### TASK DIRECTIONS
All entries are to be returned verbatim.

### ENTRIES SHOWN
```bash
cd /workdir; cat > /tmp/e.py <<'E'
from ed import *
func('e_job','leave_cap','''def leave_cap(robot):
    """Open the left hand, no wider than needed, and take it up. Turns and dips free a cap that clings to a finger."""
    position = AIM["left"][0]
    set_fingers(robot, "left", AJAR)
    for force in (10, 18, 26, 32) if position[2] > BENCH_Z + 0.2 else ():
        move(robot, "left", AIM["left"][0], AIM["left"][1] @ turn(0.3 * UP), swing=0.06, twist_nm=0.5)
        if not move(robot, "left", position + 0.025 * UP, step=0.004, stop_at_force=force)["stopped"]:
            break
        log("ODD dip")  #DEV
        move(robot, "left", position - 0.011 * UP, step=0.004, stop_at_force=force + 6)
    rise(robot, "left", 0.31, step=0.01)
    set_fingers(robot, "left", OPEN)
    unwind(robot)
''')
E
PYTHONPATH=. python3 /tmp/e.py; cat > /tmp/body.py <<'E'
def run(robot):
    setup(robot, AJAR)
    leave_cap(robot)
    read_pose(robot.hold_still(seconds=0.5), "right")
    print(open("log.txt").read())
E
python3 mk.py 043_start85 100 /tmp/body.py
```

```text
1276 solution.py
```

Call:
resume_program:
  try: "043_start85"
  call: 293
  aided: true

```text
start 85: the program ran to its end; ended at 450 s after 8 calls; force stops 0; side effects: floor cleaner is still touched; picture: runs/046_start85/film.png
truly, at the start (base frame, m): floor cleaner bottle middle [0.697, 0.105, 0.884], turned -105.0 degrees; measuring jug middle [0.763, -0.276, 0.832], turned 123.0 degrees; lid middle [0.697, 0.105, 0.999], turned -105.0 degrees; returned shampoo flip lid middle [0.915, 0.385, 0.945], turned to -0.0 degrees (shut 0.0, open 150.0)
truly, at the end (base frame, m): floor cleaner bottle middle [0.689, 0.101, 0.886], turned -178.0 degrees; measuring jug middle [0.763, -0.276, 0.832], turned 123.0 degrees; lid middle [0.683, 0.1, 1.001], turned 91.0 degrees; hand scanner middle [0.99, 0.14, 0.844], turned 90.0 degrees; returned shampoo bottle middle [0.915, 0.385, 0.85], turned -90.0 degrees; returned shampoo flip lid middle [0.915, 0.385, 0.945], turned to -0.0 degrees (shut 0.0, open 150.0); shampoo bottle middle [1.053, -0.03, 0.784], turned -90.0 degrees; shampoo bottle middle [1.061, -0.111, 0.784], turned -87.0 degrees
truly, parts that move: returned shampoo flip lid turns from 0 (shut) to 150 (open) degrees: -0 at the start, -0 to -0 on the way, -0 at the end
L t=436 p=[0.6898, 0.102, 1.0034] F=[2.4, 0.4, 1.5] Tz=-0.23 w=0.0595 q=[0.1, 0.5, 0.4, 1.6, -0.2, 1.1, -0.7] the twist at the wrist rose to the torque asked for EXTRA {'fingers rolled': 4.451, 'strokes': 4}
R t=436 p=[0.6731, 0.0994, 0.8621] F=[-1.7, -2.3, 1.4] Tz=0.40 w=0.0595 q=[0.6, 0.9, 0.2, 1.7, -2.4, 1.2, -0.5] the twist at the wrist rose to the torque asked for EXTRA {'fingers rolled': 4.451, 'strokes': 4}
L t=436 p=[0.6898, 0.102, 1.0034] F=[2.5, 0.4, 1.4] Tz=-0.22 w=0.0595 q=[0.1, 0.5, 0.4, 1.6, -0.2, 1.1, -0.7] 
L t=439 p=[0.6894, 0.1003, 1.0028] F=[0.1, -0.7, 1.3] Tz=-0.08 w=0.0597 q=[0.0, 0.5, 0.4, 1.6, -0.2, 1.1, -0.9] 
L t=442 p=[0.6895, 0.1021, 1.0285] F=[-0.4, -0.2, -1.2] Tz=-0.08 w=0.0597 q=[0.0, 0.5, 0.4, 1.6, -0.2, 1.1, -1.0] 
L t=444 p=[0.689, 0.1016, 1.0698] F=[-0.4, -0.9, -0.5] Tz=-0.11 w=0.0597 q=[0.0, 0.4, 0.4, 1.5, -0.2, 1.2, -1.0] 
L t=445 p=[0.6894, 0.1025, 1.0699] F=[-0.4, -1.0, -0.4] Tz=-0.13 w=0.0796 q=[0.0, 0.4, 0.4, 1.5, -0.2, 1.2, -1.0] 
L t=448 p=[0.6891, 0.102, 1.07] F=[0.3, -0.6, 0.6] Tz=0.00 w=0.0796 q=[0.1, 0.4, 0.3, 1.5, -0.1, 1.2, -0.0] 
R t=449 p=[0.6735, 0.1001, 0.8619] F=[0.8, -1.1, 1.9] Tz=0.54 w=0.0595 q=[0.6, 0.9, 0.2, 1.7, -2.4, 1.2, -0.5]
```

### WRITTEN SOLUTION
```bash
cd /workdir; cat > /tmp/e.py <<'E'
from ed import *
func('e_job','leave_cap','''def leave_cap(robot):
    """Open the left hand, no wider than needed, and take it up. Turns and dips free a cap that clings to a finger."""
    position = AIM["left"][0]
    set_fingers(robot, "left", AJAR)
    for force in (10, 18, 26, 32) if position[2] > BENCH_Z + 0.2 else ():
        move(robot, "left", AIM["left"][0], AIM["left"][1] @ turn(0.3 * UP), swing=0.06, twist_nm=0.5)
        if not move(robot, "left", position + 0.025 * UP, step=0.004, stop_at_force=force)["stopped"]:
            break
        log("ODD dip")  #DEV
        move(robot, "left", position - 0.011 * UP, step=0.004, stop_at_force=force + 6)
    rise(robot, "left", 0.31, step=0.01)
    set_fingers(robot, "left", OPEN)
    unwind(robot)
''')
E
PYTHONPATH=. python3 /tmp/e.py; cat > /tmp/body.py <<'E'
def run(robot):
    setup(robot, AJAR)
    leave_cap(robot)
    read_pose(robot.hold_still(seconds=0.5), "right")
    print(open("log.txt").read())
E
python3 mk.py 043_start85 100 /tmp/body.py
```

```text
1276 solution.py
```

Call:
resume_program:
  try: "043_start85"
  call: 293
  aided: true

```text
start 85: the program ran to its end; ended at 450 s after 8 calls; force stops 0; side effects: floor cleaner is still touched; picture: runs/046_start85/film.png
truly, at the start (base frame, m): floor cleaner bottle middle [0.697, 0.105, 0.884], turned -105.0 degrees; measuring jug middle [0.763, -0.276, 0.832], turned 123.0 degrees; lid middle [0.697, 0.105, 0.999], turned -105.0 degrees; returned shampoo flip lid middle [0.915, 0.385, 0.945], turned to -0.0 degrees (shut 0.0, open 150.0)
truly, at the end (base frame, m): floor cleaner bottle middle [0.689, 0.101, 0.886], turned -178.0 degrees; measuring jug middle [0.763, -0.276, 0.832], turned 123.0 degrees; lid middle [0.683, 0.1, 1.001], turned 91.0 degrees; hand scanner middle [0.99, 0.14, 0.844], turned 90.0 degrees; returned shampoo bottle middle [0.915, 0.385, 0.85], turned -90.0 degrees; returned shampoo flip lid middle [0.915, 0.385, 0.945], turned to -0.0 degrees (shut 0.0, open 150.0); shampoo bottle middle [1.053, -0.03, 0.784], turned -90.0 degrees; shampoo bottle middle [1.061, -0.111, 0.784], turned -87.0 degrees
truly, parts that move: returned shampoo flip lid turns from 0 (shut) to 150 (open) degrees: -0 at the start, -0 to -0 on the way, -0 at the end
L t=436 p=[0.6898, 0.102, 1.0034] F=[2.4, 0.4, 1.5] Tz=-0.23 w=0.0595 q=[0.1, 0.5, 0.4, 1.6, -0.2, 1.1, -0.7] the twist at the wrist rose to the torque asked for EXTRA {'fingers rolled': 4.451, 'strokes': 4}
R t=436 p=[0.6731, 0.0994, 0.8621] F=[-1.7, -2.3, 1.4] Tz=0.40 w=0.0595 q=[0.6, 0.9, 0.2, 1.7, -2.4, 1.2, -0.5] the twist at the wrist rose to the torque asked for EXTRA {'fingers rolled': 4.451, 'strokes': 4}
L t=436 p=[0.6898, 0.102, 1.0034] F=[2.5, 0.4, 1.4] Tz=-0.22 w=0.0595 q=[0.1, 0.5, 0.4, 1.6, -0.2, 1.1, -0.7] 
L t=439 p=[0.6894, 0.1003, 1.0028] F=[0.1, -0.7, 1.3] Tz=-0.08 w=0.0597 q=[0.0, 0.5, 0.4, 1.6, -0.2, 1.1, -0.9] 
L t=442 p=[0.6895, 0.1021, 1.0285] F=[-0.4, -0.2, -1.2] Tz=-0.08 w=0.0597 q=[0.0, 0.5, 0.4, 1.6, -0.2, 1.1, -1.0] 
L t=444 p=[0.689, 0.1016, 1.0698] F=[-0.4, -0.9, -0.5] Tz=-0.11 w=0.0597 q=[0.0, 0.4, 0.4, 1.5, -0.2, 1.2, -1.0] 
L t=445 p=[0.6894, 0.1025, 1.0699] F=[-0.4, -1.0, -0.4] Tz=-0.13 w=0.0796 q=[0.0, 0.4, 0.4, 1.5, -0.2, 1.2, -1.0] 
L t=448 p=[0.6891, 0.102, 1.07] F=[0.3, -0.6, 0.6] Tz=0.00 w=0.0796 q=[0.1, 0.4, 0.3, 1.5, -0.1, 1.2, -0.0] 
R t=449 p=[0.6735, 0.1001, 0.8619] F=[0.8, -1.1, 1.9] Tz=0.54 w=0.0595 q=[0.6, 0.9, 0.2, 1.7, -2.4, 1.2, -0.5]
```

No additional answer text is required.